Country profile (Netherlands)

What distinguishes the country?

Published: 26 Nov 2010 Modified: 08 Apr 2011
Key message

Cooperation, integration and decentralisation characterise the governance of environmental protection in the Netherlands

 Until October 2010, environmental policy in the Netherlands was developed and implemented by the Ministry of Housing, Spatial planning and the Environment (VROM), and more specifically by the Directorate-General Environmental. VROM’s mission was to establish favourable conditions for pleasant living, working, recreation and transportation within the Netherlands. To achieve its mission, the Ministry developed regulations and stimulated the population, actively seeking involvement of citizens and business representatives in establishing rules and regulations (see also: ). In October 2010, DG Environment and the Ministry of Transport and Water Management merged into the new Ministry of Infrastructure and Environment.

The Dutch Ministry for the environment closely cooperates with international governments and administrations at regional and municipal levels. The Dutch Government decides on national issues. Provincial and municipal councils have their own decision-making power at regional and local levels. National policy naturally restricts the powers of these local administrations. The principle, however, is to keep decision-making powers as close as possible to the local level, promoting participative democracy.
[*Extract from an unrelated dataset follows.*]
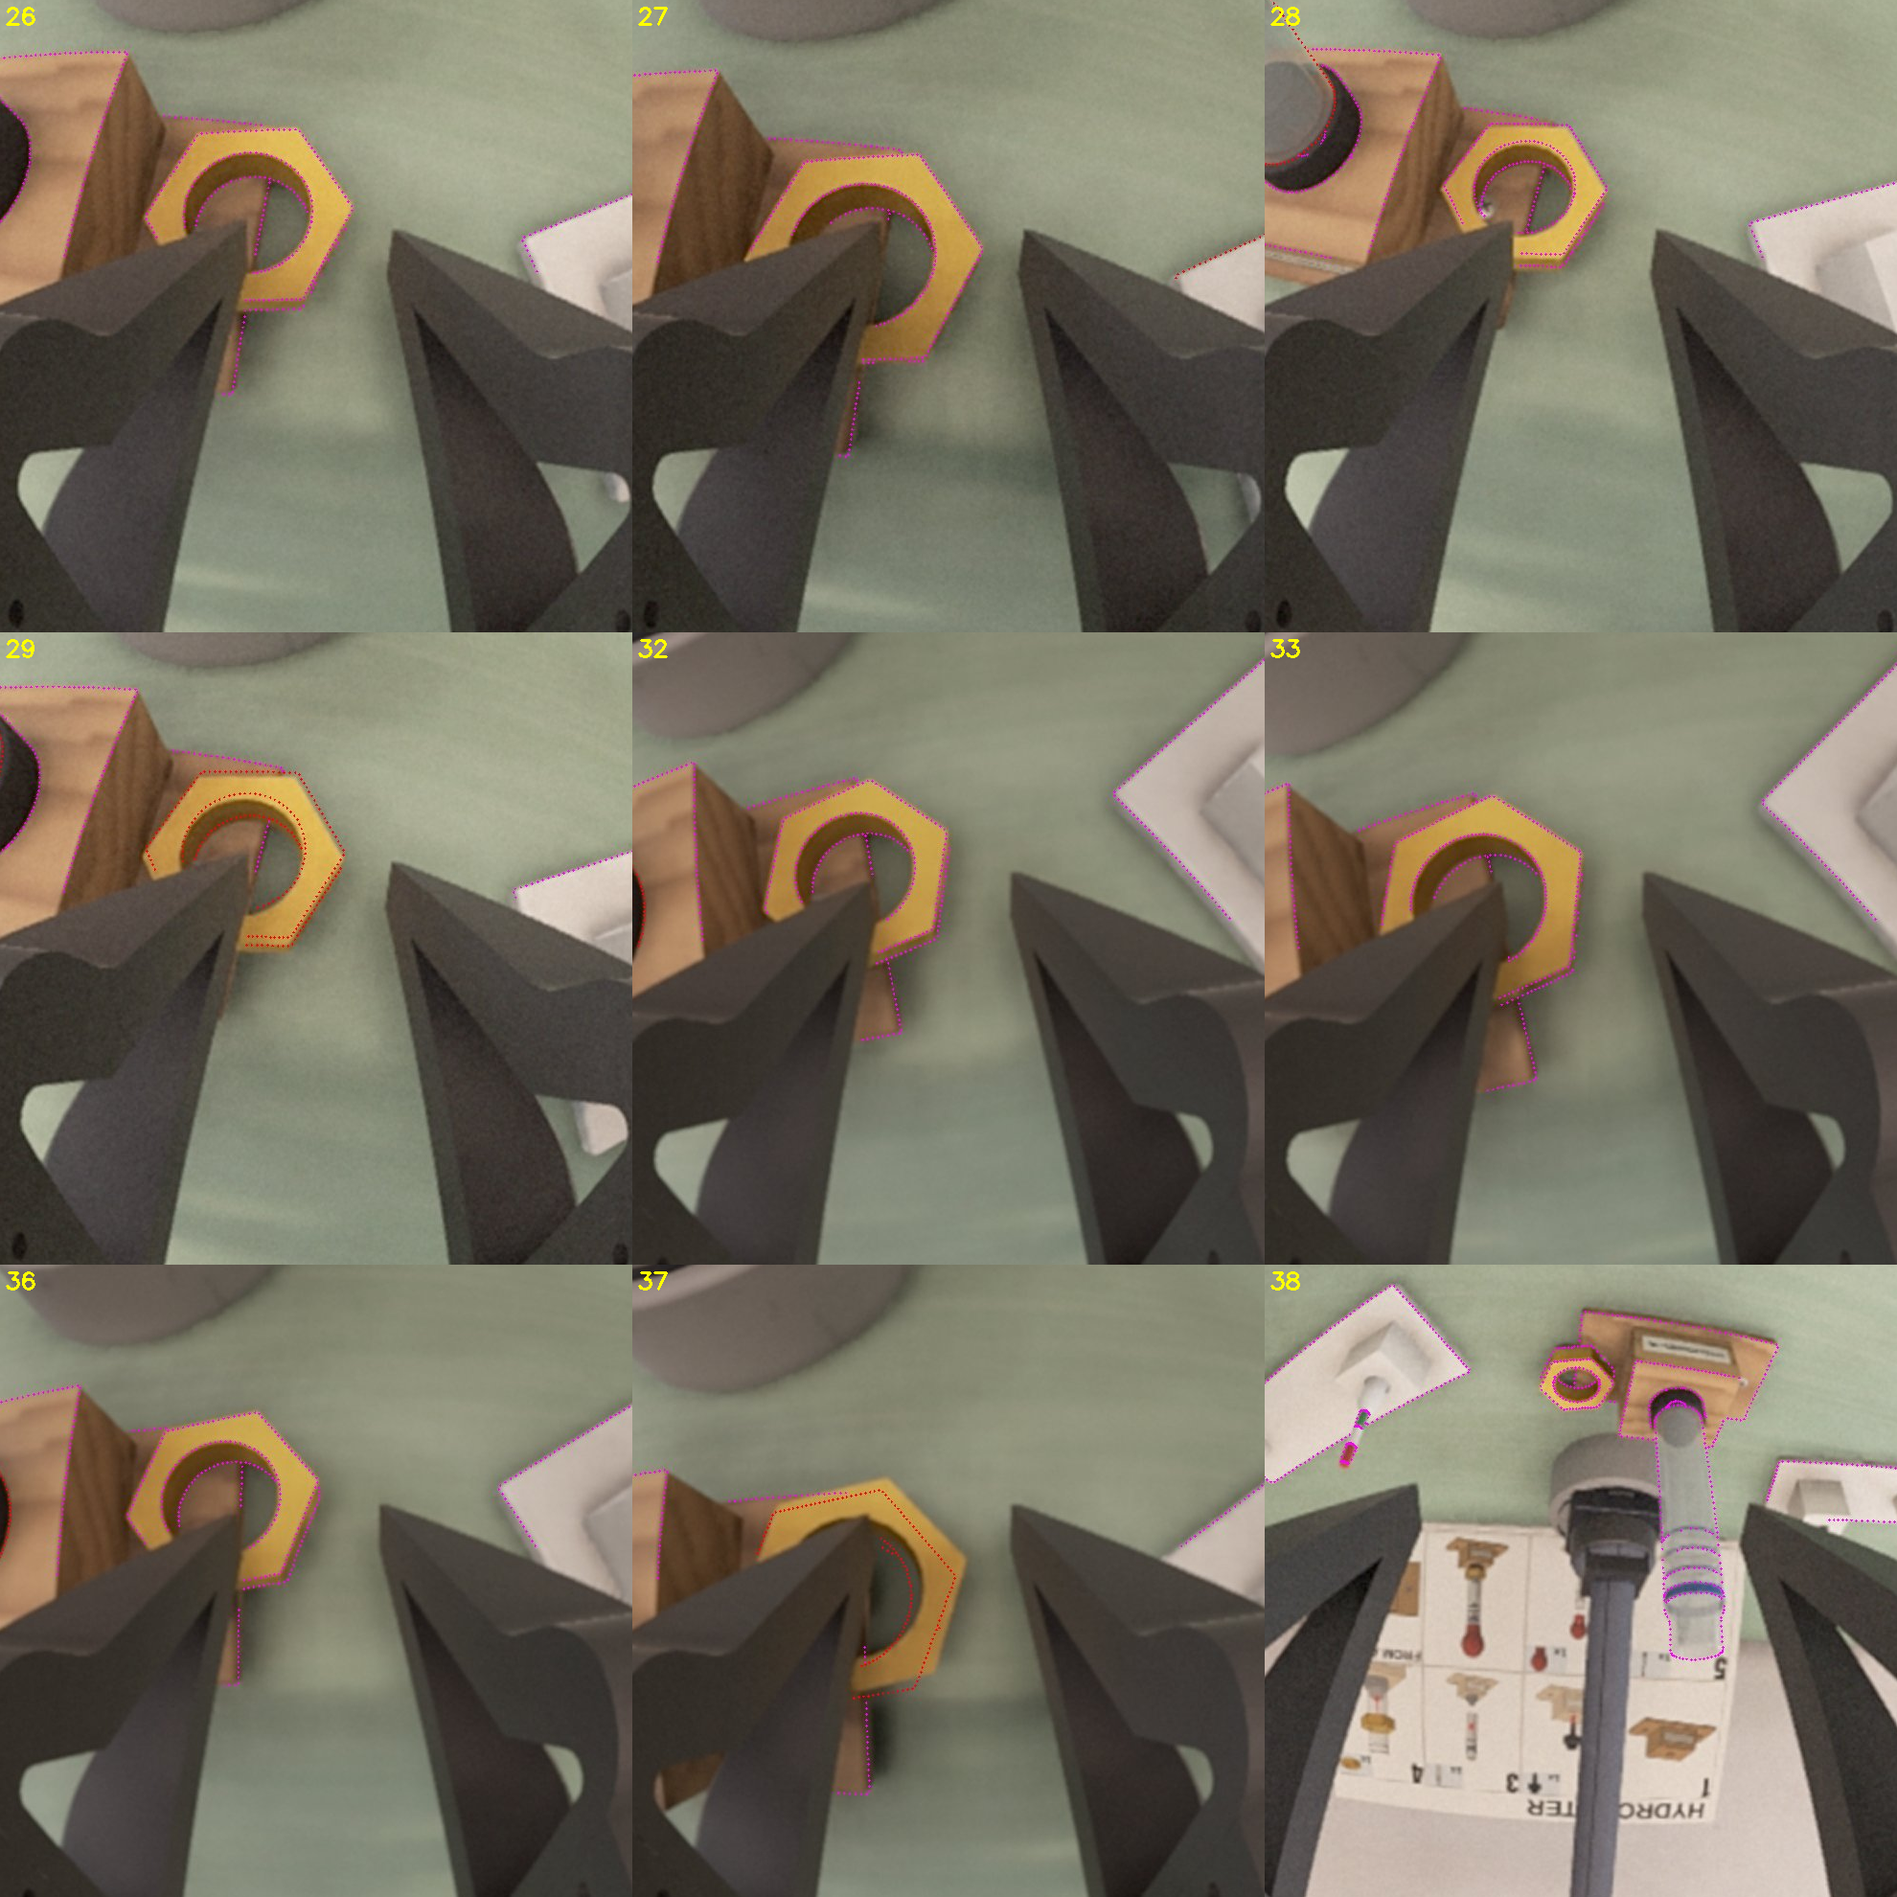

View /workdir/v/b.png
Large parts of national environmental policy have been decentralised. This means, for instance, that provincial councils are responsible for the execution of national policies on waste, groundwater management, and for providing environmental permits for large companies. District water boards are responsible for wastewater treatment and chemical and ecological water quality. Municipal councils have been made responsible for national policies on public safety, noise, odour, and local air quality (see also: ).

VROM also seeks integration of environmental regulations into policies and regulations of other ministries, such as those of the Ministry of Economic Affairs (innovation policy, energy conservation, renewable energy); the Ministry of Agriculture, Nature and Food Quality (policies on manure, agro-chemicals, groundwater, nature conservation); and the Ministry of Transport, Public Works and Water Management (vehicle emission standards, aviation, flood protection).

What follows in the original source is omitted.